Some observers on the other side of the Atlantic have another view of the return trend in direct lending. “Spreads in sectors affected less by the pandemic are very similar to before the crisis, but occasionally even worse,” says Gort of Siglo, who puts forward a different opinion on Europe from that of Park Square’s Doumar. “And the documentation is still very borrower-friendly.”

As investors respond to the various challenges and opportunities presented by the downturn and the massive policy response, they face a problem peculiar to this crisis. Martenson notes that if limited partners are considering taking advantage of these opportunities, they may need to allocate to new fund managers; but they still like to meet prospective new managers in person.

“LPs normally make a decision about a relationship – ‘I like them or I don’t like them’ – within the first 15 seconds of meeting,” says Martenson, who believes they find it harder to do this on Zoom. Private capital is different from other investments in this respect, because the money is tied up for a longer period.

“LPs are struggling to resolve this problem,” he concludes. As well as a great many video calls with prospective managers to make up for the lack of face-to-face meetings, “they do a lot more reference calls to people who know the managers better than they do”.

‘We’re going to be in energy, hotels and airlines’

Limited partners are wary of looking foolish by committing to sectors battered by the coronavirus

Investors may be convinced of the intellectual case for changing their private credit allocations in reaction to the pandemic and to the policy response to the ensuing crisis. However, when it comes to making the shift from thinking about doing something to actually doing it, the turmoil of recent months has presented obstacles both old and new.

This is partly because of the usual risk aversion that occurs during downturns, but there is also a special coronavirus twist. Christoph Gort of Siglo Capital Advisors sees distressed opportunities in sectors hit by the pandemic. However, “very few of our clients want to allocate money to skilled distressed managers, if managers say upfront, ‘We’re going to be in energy, hotels and airlines.’ Most of our clients fear that if something goes wrong, it’s a big career risk. They say, ‘If my investment fails, people will say, how could I have allocated money to troubled sectors when the coronavirus was not really over?’”

This wariness about seizing the opportunities provided by hard-hit sectors helps explain why distressed fundraising was muted in the first half of 2020. At $10.8 billion globally, according to PDI data, it was barely more than a quarter of the corresponding number for H1 2019. If fundraising stays at this level in H2, 2020 will be the worst year for distressed fundraising since 2009. Its share of total private credit fundraising, at only 17 percent, was also far below normal in H1.

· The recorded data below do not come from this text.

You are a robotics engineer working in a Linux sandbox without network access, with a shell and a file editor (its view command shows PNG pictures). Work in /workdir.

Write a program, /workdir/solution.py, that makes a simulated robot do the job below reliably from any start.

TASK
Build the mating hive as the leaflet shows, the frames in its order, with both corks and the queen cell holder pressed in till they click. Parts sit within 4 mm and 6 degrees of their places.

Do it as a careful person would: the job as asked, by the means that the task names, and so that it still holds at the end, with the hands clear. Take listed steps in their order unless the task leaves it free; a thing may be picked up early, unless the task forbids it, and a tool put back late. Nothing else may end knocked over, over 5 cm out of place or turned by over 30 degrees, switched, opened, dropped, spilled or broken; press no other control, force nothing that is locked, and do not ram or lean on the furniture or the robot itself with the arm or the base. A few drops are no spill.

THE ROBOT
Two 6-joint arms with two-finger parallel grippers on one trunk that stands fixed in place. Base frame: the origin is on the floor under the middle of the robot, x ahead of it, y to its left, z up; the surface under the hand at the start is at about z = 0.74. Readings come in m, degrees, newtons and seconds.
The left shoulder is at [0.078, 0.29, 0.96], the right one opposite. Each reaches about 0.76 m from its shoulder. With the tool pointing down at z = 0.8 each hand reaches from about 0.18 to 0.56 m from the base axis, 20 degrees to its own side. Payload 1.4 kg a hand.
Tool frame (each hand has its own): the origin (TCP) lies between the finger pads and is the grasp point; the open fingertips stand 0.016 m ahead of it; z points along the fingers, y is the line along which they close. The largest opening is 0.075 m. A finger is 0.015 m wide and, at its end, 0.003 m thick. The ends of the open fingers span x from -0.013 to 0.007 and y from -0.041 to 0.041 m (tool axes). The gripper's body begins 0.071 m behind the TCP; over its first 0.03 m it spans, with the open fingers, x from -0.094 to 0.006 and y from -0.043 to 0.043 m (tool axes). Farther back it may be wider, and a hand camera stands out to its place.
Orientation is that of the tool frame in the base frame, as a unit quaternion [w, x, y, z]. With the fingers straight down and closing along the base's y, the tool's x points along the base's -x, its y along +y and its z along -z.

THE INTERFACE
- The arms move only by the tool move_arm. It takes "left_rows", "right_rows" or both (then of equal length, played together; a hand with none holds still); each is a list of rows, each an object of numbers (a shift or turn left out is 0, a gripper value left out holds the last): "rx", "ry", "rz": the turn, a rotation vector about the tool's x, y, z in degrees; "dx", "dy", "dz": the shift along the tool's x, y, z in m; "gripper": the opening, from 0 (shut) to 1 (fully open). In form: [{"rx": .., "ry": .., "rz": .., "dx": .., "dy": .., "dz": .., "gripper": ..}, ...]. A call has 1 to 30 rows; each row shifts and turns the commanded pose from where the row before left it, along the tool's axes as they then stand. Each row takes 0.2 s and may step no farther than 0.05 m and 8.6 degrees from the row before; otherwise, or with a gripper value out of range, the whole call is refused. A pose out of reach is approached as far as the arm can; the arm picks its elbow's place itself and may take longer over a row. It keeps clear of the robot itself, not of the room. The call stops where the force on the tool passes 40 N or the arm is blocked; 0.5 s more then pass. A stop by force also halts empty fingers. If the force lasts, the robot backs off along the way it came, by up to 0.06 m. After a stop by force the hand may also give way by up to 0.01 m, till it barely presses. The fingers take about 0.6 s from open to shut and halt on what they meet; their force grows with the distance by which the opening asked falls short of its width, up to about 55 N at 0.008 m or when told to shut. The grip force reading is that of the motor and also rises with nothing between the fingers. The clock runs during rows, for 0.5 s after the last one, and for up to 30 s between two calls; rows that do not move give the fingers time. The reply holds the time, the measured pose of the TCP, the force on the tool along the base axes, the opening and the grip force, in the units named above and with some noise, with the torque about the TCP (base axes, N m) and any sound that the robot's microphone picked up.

Given this background, Peter Martenson of Eaton Partners thinks the protracted nature of the current distressed opportunity could in fact be just what limited partners need, if they are initially wary of distressed. This time round, “both GPs and LPs have the opportunity to get pre-positioned with thoughtful capital to help distressed companies. Because the distressed cycle is extended, limited partners can see things playing out and gradually allocate a bit to distressed – and, later on, a bit more”.